There’s decades of theories over thousands of papers covering many many aspects of the learning process. We’ll be diving into the bits that are most useful to know in the coming weeks, but those that are interested are most welcome to pick areas that catch their attention to study more closely.
That sounds fine Thanks for checking.
pets = DataBlock(blocks=(ImageBlock, CategoryBlock),
get_items=get_image_files,
splitter=RandomSplitter(),
get_y=using_attr(RegexLabeller(r'(.+)_\d+.jpg$'), 'name'),
item_tfms=Resize(460),
batch_tfms=aug_transforms(size=224))
Something thats confusing me in the above snippet (from the fastaiv2 docs) is why we’re using Resize to make the images 460x460, and then using aug_transforms
to make them 224x224. What would be the difference if we use just aug_transforms(size=224))
and left out Resize(460)
?
In the past we would’ve done something like .transform(tfms, size=64)
or just pass size=bla
once to the datablock api. Wondering whats different about this.
Excited to get started
Less familiar with the new fastai library at this point, but this is probably because you want to have some extra space to do transformations on. So first resize to 460x460, then you have some extra pixels to work with when you zoom/rotate/etc.

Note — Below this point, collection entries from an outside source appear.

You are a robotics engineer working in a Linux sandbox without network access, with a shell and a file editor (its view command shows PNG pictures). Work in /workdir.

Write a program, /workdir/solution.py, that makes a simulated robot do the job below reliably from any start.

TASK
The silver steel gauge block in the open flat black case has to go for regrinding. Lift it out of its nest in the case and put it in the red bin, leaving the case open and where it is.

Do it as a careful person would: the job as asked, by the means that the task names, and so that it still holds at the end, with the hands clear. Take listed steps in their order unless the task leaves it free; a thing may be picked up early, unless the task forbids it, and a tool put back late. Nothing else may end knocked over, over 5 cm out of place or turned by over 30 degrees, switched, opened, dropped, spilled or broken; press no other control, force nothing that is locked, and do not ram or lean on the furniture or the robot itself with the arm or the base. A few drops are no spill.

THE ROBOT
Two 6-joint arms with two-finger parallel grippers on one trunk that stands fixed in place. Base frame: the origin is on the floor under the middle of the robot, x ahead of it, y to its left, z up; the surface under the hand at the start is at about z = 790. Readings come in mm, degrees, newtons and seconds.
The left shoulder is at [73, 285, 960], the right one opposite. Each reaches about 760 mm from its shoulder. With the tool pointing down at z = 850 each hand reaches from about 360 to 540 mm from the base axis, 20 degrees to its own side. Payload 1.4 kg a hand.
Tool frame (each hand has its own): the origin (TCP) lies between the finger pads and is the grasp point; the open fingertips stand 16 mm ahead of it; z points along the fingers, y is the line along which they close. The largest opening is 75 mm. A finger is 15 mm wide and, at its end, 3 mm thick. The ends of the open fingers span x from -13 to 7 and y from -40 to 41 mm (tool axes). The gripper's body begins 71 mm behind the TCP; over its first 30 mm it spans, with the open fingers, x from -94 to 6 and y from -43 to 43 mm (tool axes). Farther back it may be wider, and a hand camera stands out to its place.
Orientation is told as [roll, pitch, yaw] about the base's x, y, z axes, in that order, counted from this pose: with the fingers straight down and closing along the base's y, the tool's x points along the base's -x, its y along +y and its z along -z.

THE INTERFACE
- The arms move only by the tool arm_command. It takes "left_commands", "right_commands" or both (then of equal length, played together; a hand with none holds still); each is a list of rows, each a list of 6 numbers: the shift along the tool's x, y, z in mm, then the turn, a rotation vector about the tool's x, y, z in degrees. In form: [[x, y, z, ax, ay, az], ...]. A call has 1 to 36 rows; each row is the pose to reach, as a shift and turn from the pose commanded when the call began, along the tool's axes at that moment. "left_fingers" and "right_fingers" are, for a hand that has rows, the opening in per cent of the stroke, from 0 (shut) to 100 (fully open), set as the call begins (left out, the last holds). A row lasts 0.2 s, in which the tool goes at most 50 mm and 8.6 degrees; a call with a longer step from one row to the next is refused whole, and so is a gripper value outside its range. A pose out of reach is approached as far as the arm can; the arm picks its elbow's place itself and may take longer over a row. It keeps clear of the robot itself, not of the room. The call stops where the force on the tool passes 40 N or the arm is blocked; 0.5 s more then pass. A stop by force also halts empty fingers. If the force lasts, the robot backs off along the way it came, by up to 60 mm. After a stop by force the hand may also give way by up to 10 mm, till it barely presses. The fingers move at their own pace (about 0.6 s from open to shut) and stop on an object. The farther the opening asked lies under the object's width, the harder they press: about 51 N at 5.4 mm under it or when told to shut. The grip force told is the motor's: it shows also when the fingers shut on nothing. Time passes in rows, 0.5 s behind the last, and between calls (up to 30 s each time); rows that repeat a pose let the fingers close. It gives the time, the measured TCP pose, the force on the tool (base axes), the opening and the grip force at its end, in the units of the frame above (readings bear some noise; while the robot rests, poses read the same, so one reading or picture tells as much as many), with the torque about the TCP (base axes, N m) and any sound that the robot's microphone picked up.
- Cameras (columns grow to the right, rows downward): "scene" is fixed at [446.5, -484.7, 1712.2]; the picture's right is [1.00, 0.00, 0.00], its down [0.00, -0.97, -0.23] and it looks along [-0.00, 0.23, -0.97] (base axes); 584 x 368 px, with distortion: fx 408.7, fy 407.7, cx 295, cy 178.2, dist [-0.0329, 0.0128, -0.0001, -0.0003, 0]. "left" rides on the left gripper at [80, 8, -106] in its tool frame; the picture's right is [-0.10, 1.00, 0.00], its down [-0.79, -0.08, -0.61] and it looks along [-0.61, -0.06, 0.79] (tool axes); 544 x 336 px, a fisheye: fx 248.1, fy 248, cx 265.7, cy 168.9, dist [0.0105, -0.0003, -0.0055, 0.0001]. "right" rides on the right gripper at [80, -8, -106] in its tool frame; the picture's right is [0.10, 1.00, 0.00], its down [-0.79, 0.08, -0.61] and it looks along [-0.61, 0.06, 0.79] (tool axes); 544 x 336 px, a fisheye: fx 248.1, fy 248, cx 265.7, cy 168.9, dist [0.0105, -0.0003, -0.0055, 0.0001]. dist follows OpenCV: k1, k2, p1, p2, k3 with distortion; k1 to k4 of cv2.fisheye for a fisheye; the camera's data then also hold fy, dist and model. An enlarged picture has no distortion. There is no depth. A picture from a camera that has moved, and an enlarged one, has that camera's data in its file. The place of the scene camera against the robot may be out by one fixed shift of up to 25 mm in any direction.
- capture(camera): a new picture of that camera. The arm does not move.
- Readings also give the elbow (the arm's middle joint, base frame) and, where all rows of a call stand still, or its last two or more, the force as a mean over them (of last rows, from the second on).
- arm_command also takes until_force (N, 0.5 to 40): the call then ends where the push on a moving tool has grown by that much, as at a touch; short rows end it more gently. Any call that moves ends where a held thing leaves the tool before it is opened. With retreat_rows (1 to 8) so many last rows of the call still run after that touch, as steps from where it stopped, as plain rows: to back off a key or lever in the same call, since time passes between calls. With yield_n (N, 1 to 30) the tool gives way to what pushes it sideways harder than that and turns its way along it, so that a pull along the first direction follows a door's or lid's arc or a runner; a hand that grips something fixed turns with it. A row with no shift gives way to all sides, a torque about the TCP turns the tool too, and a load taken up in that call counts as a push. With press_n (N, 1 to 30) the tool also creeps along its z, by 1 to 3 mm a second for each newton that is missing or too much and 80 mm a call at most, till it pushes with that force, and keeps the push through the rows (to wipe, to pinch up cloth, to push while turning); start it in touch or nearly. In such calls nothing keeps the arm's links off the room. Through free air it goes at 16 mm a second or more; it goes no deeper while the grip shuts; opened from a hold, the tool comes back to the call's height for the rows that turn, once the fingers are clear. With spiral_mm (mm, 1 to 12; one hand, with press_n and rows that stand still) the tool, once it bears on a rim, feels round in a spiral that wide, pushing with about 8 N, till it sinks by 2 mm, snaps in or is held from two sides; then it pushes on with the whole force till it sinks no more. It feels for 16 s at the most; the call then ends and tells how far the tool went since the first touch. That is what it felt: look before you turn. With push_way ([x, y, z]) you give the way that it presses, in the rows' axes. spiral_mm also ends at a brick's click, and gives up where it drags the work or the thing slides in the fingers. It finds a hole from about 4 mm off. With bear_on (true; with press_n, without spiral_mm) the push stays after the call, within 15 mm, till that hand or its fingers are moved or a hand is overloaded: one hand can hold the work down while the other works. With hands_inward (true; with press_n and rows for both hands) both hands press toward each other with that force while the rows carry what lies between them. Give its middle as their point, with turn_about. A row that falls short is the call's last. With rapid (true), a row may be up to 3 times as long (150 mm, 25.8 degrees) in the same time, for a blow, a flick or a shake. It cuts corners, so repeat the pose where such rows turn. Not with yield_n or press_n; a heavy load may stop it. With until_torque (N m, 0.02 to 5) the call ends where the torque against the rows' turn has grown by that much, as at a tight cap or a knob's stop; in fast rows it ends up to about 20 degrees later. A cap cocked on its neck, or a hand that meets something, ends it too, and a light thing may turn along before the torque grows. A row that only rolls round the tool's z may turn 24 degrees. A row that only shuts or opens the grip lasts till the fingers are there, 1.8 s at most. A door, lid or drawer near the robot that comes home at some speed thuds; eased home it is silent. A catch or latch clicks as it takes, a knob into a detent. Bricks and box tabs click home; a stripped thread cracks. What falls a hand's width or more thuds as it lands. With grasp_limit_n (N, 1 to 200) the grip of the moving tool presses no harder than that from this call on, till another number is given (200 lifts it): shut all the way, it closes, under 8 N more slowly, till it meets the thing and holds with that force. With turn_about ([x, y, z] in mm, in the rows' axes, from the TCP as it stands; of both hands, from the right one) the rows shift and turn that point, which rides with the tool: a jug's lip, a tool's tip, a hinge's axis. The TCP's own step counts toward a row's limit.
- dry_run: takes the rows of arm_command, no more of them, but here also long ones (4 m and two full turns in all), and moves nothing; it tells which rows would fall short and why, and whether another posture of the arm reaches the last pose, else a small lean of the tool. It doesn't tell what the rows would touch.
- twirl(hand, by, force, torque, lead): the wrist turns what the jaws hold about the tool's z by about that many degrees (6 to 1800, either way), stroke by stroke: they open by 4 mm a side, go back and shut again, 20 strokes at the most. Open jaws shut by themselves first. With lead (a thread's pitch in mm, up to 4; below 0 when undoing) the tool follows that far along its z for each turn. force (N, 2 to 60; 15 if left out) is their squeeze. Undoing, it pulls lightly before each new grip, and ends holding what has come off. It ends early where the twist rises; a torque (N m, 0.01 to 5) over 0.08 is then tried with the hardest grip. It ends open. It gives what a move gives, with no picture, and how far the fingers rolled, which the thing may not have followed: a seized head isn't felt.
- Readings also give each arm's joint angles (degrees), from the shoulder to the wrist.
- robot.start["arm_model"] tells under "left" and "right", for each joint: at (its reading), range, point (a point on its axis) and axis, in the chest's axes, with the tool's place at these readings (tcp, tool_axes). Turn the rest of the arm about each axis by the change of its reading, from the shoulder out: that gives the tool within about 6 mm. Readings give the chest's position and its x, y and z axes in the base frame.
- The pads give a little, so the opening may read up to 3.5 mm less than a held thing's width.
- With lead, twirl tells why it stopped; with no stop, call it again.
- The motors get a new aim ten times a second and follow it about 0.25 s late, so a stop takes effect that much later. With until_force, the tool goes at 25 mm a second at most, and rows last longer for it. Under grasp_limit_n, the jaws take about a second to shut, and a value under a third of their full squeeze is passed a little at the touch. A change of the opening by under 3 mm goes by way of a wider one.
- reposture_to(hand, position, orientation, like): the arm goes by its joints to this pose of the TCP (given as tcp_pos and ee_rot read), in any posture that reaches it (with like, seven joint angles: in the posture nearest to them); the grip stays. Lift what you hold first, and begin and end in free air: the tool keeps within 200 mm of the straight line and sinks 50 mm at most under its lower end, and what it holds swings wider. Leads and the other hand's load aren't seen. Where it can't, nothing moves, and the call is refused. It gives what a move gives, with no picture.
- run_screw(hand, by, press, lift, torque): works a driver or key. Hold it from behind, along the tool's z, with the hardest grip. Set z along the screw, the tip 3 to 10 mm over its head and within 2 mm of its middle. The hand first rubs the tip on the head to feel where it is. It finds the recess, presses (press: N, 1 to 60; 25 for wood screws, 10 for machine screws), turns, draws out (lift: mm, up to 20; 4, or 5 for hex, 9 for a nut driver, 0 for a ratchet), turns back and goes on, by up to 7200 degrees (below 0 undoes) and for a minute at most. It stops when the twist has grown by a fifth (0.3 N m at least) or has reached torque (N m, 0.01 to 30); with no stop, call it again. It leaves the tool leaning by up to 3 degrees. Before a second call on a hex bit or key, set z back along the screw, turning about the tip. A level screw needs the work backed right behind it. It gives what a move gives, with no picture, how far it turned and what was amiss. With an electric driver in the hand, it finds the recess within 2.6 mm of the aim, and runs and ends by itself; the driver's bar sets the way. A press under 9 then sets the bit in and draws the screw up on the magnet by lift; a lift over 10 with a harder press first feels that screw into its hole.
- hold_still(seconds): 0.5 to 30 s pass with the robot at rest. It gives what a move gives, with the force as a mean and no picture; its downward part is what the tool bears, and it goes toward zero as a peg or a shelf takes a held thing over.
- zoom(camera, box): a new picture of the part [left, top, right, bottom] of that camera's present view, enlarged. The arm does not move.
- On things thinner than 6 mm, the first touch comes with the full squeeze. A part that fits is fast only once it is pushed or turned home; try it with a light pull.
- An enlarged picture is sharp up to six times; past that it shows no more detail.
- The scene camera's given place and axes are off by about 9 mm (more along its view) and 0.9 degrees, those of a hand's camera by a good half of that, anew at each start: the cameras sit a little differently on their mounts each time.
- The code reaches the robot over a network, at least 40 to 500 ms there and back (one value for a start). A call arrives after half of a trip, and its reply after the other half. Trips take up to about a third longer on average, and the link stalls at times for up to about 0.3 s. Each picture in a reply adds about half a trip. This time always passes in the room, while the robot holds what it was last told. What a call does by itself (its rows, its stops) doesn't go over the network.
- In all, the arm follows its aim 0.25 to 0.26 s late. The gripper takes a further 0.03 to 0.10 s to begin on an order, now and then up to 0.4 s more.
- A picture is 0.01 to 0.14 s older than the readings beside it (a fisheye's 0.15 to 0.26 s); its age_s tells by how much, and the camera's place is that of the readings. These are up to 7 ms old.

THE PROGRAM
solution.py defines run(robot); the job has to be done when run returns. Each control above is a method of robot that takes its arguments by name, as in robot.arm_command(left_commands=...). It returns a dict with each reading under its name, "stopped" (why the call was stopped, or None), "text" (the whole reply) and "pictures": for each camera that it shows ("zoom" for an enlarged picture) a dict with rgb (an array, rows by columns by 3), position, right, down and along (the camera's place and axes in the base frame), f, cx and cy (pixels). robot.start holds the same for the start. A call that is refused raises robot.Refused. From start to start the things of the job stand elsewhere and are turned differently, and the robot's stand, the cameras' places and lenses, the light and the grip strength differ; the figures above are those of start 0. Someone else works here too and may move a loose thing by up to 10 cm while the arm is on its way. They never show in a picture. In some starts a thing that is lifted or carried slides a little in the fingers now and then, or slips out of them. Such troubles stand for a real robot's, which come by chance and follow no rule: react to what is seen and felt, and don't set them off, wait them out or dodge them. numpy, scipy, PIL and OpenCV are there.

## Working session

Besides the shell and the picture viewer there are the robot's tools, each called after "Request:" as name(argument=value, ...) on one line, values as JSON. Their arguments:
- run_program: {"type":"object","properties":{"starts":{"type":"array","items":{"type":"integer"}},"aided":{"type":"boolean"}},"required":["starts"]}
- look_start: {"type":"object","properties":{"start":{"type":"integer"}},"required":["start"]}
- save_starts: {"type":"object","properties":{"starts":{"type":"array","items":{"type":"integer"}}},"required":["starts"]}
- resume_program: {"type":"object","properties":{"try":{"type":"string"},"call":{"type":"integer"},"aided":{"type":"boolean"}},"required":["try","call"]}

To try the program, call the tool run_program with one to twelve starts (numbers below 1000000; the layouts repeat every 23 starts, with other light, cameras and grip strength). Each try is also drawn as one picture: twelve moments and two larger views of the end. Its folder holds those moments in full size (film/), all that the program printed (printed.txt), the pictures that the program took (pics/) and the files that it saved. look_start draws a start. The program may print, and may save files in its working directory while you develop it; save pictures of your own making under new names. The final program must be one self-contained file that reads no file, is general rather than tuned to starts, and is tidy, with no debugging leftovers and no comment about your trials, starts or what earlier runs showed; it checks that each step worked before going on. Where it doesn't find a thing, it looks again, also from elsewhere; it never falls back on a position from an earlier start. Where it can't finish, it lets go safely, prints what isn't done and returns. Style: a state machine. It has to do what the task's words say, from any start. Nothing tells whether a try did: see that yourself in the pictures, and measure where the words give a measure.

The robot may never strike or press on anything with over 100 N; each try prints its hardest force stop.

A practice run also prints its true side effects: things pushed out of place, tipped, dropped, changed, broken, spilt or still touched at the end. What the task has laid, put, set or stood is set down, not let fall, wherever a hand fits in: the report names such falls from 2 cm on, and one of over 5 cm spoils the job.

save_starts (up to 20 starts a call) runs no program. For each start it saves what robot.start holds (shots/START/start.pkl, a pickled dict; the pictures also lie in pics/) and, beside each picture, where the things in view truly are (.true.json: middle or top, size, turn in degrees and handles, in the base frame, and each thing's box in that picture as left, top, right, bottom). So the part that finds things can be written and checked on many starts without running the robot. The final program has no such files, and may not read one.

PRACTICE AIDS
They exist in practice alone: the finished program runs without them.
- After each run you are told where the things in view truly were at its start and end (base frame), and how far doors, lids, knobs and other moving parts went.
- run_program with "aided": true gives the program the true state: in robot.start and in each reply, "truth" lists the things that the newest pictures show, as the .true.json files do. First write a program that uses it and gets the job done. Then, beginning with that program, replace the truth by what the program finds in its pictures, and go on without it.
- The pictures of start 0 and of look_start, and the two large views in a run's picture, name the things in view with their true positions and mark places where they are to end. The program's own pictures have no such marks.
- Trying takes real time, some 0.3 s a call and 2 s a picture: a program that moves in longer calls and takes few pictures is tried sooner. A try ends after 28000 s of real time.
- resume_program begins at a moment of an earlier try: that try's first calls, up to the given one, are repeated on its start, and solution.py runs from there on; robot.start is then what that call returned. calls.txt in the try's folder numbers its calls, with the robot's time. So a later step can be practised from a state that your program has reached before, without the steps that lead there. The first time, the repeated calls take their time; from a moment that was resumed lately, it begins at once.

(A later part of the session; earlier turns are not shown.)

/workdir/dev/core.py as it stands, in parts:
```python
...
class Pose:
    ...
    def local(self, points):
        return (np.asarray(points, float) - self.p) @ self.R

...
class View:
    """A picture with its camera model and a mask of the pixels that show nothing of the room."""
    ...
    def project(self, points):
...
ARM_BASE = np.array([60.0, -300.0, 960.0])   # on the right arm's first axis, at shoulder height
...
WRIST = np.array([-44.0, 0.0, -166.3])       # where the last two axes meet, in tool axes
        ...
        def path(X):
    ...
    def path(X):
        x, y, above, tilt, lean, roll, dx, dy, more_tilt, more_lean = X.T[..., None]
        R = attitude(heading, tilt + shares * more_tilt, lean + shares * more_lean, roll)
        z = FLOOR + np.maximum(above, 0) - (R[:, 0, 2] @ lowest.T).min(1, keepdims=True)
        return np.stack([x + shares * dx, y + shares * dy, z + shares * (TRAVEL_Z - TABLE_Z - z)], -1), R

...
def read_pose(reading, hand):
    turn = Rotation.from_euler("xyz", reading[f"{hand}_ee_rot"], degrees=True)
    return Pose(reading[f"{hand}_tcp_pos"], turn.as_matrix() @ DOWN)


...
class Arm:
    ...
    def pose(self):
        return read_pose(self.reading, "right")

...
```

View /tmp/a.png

So in a nutshell 460x460 gives you more data to train with via data augmentations than if you went straight to 224x224
Can you please move this question to:
Stuff like this that we haven’t covered yet in the lesson should be discusssed in the “non-beginner” lesson 1 thread. Thanks!
Sorry! Will do!
Thanks! I think I kinda get it, I will move my question to https://forums.fast.ai/t/lesson-1-non-beginner-discussion/65642
We conducted a FastAI Live watch-party with our virtual study group yesterday over Zoom, by re-streaming the lesson at 7 PM IST. Over 70 people joined the stream, it was pretty exciting! Members have requested me to convey their thanks to the FastAI team for allowing them to participate live via the virtual study group.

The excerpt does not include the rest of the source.